U.S. District Court Hears Hawaii Democratic Party’s Lawsuit Against Open Primary for Itself

On October 7, a U.S. District Court in Hawaii held a trial in Democratic Party of Hawaii v Nago, 1:13cv-301. According to this story, Judge J. Michael Seabright has not decided the case yet, but he did indicate that if he concludes that the Hawaii law imposes a severe burden on the Democratic Party, he will strike it down.

The lawsuit was filed by the party to escape the open primary, and to let the party restrict its primary to party members. Presumably if the party wins the case, the state will begin asking voters to choose a party on voter registration forms. Currently, Hawaii voter registration forms do not ask about party membership. When the Idaho Republican Party won a similar lawsuit, the legislature changed the voter registration forms to include a party membership question.

Tennessee Libertarian Party Files Lawsuit to Get on Ballot in Upcoming Special Legislative Election

On October 9, the Tennessee Libertarian Party filed a lawsuit, asking to be placed on the ballot in the December 2013 special legislative election in Memphis. The existing law on how a party gets on the ballot was held unconstitutional earlier this year, and the state is appealing. The new lawsuit is Tomasik v Goins, middle district, 3:13cv-1118.

Arizona Attorney General Says Voters Who Registered Using the Federal Form Can’t Vote in State and Local Elections

On October 7, Arizona Attorney General Thomas C. Horne, a Republican, ruled that voters who registered to vote with the federal voter registration form are not entitled to vote in state or local elections. Furthermore, they are not entitled to sign ballot measure petitions, nor candidate petitions (unless the candidates are running for Congress or President). The Opinion does not say if such voters can sign a petition to recognize a new party.
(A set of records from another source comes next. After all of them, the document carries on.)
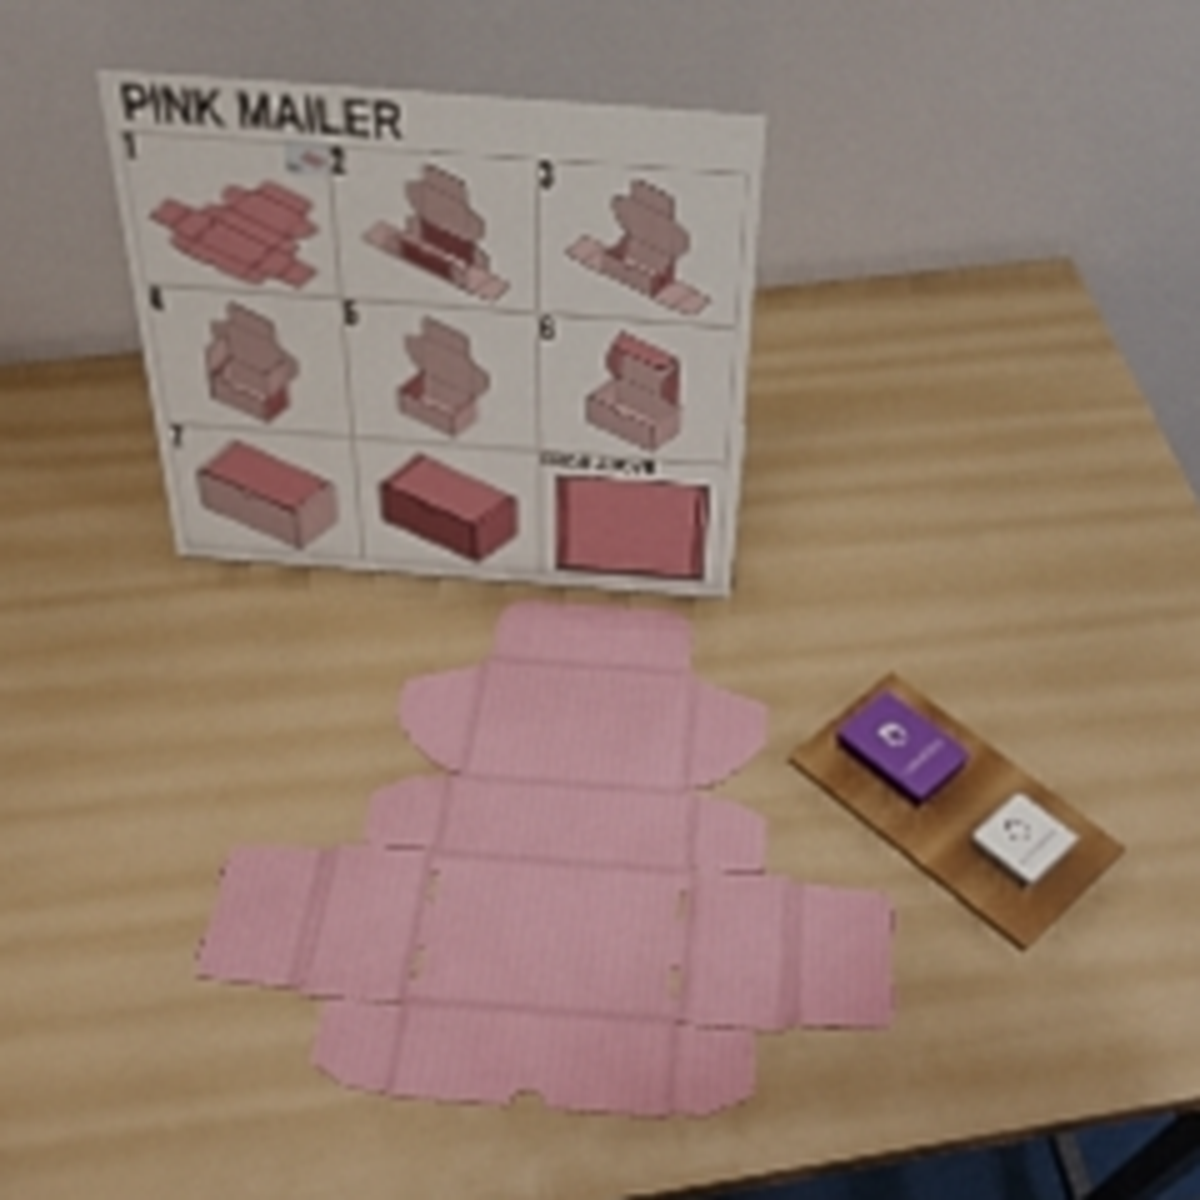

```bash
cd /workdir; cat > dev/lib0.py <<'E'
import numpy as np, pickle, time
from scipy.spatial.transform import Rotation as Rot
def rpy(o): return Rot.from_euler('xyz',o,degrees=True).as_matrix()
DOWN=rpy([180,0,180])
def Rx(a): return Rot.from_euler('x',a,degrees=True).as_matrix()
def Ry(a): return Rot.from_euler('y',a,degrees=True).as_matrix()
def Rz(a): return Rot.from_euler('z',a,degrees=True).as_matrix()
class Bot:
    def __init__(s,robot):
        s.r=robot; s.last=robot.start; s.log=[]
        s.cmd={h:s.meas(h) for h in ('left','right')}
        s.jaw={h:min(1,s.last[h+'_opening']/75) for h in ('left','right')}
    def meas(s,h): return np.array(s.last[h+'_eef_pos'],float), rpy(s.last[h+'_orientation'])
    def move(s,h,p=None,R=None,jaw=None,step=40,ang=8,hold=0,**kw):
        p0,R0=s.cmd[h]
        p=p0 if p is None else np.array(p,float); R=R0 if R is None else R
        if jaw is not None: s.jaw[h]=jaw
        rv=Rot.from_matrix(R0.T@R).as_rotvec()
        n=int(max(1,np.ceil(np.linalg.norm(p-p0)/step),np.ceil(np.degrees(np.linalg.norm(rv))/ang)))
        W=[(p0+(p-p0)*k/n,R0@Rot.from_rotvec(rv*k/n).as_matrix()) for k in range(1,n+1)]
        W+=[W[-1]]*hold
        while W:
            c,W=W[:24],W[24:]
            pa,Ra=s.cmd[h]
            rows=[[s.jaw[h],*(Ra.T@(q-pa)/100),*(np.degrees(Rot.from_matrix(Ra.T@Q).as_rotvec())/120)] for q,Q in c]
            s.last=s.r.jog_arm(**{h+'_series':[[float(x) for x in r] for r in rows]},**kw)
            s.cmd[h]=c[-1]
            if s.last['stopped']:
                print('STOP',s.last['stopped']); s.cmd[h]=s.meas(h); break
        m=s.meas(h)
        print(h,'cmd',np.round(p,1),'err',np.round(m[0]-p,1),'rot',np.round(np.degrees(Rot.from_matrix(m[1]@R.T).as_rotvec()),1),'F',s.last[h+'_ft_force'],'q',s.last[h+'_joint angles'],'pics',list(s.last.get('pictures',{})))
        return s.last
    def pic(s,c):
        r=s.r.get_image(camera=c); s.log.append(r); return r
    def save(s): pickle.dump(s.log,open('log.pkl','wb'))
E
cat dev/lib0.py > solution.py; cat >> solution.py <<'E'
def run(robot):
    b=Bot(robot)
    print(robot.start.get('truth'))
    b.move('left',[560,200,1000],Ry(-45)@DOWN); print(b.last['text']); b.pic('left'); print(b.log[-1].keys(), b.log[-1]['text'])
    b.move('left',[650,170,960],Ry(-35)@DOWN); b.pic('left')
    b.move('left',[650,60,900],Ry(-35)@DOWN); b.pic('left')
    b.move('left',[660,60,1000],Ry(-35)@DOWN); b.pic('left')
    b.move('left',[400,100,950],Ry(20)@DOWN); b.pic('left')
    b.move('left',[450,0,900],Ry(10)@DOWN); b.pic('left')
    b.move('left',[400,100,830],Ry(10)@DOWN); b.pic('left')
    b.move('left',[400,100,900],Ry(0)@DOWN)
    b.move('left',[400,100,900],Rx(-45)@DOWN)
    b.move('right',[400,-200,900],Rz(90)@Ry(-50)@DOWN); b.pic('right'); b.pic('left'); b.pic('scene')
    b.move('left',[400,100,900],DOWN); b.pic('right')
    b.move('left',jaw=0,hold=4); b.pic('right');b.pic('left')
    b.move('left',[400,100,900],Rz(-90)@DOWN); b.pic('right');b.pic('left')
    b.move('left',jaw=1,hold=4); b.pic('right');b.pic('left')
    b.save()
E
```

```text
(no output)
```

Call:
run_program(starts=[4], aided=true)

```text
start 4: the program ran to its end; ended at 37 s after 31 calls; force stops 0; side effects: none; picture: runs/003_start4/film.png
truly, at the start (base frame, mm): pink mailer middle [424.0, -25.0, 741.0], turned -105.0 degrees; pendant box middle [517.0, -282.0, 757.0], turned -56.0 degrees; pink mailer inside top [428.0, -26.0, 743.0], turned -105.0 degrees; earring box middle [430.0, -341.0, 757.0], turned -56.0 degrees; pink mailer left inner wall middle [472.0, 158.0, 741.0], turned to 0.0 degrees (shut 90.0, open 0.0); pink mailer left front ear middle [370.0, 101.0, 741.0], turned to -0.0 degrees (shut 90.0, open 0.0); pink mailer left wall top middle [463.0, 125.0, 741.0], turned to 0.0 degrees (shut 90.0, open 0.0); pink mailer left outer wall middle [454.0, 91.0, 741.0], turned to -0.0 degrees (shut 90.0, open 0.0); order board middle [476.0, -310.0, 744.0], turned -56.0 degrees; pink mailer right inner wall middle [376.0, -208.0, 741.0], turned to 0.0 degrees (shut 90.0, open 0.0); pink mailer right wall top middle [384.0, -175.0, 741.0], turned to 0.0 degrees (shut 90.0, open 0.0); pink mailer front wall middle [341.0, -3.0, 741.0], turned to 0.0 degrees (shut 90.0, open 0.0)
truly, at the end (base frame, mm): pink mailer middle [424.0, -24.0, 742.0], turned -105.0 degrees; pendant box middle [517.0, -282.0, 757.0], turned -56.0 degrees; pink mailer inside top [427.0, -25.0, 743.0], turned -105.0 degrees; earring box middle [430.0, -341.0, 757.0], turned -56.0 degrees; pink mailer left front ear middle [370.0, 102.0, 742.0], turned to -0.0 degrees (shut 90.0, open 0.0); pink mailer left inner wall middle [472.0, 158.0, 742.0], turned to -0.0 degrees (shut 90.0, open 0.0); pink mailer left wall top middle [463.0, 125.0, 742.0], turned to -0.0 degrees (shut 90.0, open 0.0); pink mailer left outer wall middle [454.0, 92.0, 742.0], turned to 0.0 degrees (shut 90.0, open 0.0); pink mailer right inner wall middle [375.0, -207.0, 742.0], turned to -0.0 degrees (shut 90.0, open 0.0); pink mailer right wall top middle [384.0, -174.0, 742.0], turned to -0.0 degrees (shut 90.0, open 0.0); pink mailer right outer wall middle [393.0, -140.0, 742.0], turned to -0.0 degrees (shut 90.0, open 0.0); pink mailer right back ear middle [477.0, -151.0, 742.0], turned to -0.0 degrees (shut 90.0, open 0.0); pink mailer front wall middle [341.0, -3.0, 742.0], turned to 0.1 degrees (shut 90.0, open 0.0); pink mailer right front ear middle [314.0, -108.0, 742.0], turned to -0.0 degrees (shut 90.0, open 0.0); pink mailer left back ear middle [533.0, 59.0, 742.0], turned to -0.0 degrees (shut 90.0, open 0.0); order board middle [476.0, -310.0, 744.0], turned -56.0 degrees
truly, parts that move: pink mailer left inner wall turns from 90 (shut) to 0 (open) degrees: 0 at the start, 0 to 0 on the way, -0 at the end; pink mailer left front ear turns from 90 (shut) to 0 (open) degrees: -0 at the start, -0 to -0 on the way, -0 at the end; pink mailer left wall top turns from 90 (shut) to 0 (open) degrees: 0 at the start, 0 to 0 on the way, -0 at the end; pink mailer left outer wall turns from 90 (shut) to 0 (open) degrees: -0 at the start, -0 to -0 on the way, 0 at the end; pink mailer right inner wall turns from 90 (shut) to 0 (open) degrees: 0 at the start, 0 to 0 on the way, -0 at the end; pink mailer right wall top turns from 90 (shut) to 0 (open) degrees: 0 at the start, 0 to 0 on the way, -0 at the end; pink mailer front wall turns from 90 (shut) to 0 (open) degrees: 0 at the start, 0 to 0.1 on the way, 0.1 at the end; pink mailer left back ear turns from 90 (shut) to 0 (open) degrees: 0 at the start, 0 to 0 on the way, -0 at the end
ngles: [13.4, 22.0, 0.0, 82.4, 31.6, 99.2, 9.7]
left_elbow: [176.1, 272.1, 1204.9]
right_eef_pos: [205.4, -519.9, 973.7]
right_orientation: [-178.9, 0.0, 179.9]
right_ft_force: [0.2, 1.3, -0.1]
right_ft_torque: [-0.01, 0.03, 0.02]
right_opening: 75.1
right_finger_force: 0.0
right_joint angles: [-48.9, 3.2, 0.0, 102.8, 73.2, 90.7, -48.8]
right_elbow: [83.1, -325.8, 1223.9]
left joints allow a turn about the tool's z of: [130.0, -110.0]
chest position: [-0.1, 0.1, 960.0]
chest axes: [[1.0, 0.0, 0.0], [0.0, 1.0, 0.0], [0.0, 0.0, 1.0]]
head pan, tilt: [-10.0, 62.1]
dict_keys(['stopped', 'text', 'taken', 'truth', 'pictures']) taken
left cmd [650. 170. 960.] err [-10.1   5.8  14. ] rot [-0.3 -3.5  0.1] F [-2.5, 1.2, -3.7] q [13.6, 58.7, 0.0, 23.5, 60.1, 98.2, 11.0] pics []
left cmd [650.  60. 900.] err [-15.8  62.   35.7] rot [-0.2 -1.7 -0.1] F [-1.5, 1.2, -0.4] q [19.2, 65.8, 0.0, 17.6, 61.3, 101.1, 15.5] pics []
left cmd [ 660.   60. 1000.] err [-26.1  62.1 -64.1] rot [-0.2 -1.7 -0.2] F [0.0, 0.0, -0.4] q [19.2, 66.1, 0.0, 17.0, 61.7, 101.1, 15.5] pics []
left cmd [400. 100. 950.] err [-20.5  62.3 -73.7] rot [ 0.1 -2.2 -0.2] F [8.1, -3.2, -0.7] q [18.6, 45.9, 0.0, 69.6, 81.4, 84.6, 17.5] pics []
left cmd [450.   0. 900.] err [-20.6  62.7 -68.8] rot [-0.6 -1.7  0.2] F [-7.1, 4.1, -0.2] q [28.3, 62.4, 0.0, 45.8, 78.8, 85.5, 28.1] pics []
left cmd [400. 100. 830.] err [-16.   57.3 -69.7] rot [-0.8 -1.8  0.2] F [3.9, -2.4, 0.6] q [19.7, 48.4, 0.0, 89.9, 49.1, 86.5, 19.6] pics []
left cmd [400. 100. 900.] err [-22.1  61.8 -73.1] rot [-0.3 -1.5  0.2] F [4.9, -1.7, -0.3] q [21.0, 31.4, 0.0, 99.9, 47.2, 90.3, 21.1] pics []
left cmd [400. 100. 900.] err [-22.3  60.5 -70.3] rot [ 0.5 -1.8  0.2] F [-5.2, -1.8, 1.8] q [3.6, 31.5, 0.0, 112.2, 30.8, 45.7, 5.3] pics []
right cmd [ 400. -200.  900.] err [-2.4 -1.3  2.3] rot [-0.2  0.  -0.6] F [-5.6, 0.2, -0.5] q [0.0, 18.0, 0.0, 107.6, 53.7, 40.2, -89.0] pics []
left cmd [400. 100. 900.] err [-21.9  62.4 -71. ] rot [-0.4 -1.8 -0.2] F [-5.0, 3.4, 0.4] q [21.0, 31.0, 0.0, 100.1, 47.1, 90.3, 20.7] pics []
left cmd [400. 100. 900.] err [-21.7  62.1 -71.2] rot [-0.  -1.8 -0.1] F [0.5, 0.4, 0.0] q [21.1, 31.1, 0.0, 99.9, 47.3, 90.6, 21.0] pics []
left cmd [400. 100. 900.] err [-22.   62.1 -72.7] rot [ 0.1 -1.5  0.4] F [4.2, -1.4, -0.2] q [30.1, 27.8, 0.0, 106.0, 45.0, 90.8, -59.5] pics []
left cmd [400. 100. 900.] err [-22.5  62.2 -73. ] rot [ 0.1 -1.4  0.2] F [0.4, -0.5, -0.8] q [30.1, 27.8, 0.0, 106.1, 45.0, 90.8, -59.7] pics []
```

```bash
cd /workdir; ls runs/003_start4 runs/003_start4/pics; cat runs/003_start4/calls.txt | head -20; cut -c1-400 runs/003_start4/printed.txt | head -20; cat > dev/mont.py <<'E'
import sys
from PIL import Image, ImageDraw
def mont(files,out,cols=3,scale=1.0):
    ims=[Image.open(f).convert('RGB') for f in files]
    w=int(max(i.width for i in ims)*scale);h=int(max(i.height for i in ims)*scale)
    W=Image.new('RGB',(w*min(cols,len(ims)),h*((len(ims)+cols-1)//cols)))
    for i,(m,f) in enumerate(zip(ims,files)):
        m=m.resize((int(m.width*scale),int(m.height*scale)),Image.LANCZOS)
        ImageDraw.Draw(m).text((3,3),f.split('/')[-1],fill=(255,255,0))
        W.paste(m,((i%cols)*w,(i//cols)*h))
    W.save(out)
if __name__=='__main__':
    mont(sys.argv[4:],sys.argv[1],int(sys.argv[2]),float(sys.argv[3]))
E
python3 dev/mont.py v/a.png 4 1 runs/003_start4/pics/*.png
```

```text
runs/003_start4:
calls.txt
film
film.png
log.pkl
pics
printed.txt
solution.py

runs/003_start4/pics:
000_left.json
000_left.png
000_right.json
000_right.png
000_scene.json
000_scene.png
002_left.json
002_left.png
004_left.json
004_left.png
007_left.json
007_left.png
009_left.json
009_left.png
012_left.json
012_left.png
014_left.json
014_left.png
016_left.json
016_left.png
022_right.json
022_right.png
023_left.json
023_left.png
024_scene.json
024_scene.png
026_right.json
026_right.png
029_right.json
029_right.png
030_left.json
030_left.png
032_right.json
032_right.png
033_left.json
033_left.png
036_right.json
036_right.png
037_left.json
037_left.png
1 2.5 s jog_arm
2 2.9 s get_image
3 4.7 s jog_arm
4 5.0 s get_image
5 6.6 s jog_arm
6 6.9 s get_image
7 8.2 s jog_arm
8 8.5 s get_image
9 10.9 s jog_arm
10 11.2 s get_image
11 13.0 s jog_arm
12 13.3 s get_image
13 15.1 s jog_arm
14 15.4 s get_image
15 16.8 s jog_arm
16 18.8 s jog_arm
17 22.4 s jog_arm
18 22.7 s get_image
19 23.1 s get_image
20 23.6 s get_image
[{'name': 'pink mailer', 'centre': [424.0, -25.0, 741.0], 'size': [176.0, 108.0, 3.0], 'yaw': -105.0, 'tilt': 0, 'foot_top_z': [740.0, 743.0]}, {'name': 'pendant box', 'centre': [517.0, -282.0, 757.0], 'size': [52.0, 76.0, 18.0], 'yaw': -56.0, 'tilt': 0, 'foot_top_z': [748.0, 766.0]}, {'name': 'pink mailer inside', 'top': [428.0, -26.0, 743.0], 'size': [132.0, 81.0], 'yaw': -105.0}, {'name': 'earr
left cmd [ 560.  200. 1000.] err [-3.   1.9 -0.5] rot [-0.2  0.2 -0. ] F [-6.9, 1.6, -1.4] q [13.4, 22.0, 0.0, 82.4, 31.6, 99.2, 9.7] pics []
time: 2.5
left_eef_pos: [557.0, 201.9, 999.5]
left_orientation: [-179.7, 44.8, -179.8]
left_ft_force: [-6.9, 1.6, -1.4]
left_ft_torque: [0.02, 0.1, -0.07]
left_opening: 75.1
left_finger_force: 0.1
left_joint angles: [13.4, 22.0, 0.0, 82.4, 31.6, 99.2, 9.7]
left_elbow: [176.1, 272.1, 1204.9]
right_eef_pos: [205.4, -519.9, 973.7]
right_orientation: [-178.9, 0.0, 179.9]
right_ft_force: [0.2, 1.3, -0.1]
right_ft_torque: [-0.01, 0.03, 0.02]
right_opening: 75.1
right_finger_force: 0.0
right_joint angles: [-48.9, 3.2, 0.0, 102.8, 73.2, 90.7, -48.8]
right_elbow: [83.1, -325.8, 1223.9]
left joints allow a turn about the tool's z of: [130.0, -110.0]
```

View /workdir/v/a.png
The obvious flaw with the Opinion is that there is no Arizona election law that says there should be two separate lists of registered voters, one entitled to vote in all elections, and another to vote only in federal elections. If the Attorney General had ruled that the U.S. Constitution does not prohibit the legislature from establishing two separate lists, that Opinion might stand (although courts have invalidated such dual lists in other states, based on state constitutional guarantees that elections be “free and equal”). But it seems unlikely that courts would agree that the Attorney General himself, by this opinion, can now tell elections officials to establish two separate lists of registered voters.

The federal form has existed for twenty years.